FACT: The food on your plate travels 50% further than it did in 1980, maybe as much as 2,500 - 4,000 km

local market

Most consumers in the Developed countries have become used to eating what they want, when they want. Thanks to air transport, foods like strawberries or runner beans are now available throughout the year at most large supermarkets. However, the consequences of the increasing distance between the producer and the consumer include:

- a need for more transport, which means more fossil fuels, which means more air pollution, and, of course, an ever louder clammering for more roads to be built!

- a need for more chemicals to preserve the produce

- a need for more packaging and processing of food to protect it on its journeys.

- a decreased biodiversity in the basic global foodstuffs as produce becomes standardized for overseas markets

- the destruction of local economies - both here and abroad.

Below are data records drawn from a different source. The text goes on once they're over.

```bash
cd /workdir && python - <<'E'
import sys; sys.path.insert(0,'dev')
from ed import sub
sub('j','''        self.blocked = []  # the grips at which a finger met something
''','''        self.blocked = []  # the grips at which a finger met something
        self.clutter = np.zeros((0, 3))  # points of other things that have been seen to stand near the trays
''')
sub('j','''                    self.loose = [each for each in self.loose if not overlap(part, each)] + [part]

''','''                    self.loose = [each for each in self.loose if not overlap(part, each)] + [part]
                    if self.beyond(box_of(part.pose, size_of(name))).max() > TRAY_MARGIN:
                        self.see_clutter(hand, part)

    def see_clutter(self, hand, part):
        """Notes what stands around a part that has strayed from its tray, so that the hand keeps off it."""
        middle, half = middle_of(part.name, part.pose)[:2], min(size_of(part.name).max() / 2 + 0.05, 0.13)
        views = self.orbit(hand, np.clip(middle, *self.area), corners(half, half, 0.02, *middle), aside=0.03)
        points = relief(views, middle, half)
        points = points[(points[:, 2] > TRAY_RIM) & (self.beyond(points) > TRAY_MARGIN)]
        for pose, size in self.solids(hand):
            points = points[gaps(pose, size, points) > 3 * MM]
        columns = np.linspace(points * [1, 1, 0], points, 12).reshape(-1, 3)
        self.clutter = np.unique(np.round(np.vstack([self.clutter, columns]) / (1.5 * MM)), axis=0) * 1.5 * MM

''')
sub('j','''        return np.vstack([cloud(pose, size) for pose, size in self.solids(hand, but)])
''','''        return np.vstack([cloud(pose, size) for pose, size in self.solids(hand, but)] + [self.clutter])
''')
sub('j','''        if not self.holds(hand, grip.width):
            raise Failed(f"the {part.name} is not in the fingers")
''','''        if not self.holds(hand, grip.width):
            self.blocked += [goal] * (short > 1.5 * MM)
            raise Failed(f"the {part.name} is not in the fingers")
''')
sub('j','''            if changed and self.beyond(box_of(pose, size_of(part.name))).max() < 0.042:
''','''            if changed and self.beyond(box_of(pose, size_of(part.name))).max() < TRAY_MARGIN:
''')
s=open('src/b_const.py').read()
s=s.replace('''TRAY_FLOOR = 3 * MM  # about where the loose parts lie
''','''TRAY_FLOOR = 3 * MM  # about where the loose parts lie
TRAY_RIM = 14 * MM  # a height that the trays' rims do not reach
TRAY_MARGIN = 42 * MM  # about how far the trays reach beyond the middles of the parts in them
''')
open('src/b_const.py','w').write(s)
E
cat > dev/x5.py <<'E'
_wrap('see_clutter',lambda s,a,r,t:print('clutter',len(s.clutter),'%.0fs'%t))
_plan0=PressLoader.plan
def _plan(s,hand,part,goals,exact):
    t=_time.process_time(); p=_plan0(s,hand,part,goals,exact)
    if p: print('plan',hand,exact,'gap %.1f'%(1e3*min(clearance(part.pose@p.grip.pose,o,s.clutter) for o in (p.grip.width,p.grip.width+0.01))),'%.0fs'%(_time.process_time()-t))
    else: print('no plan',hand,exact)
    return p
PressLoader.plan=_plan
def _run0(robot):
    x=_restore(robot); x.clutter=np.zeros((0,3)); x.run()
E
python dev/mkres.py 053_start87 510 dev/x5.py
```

However, if instead of buying food from afar, if we support local producers, not only do the above negatives disappear, but there are definite positives. These include:

- supports the local economy, so preserving jobs

- reduces dependencies on fluctuating world commodity markets

- like Fair Trade, it directly benefits local food producers and cuts out the middle men, who usually takes the largest slice of the profits

- creates a sense of community by the consumer coming face to face with the producer

- is healthy because the food is fresher and has more flavour!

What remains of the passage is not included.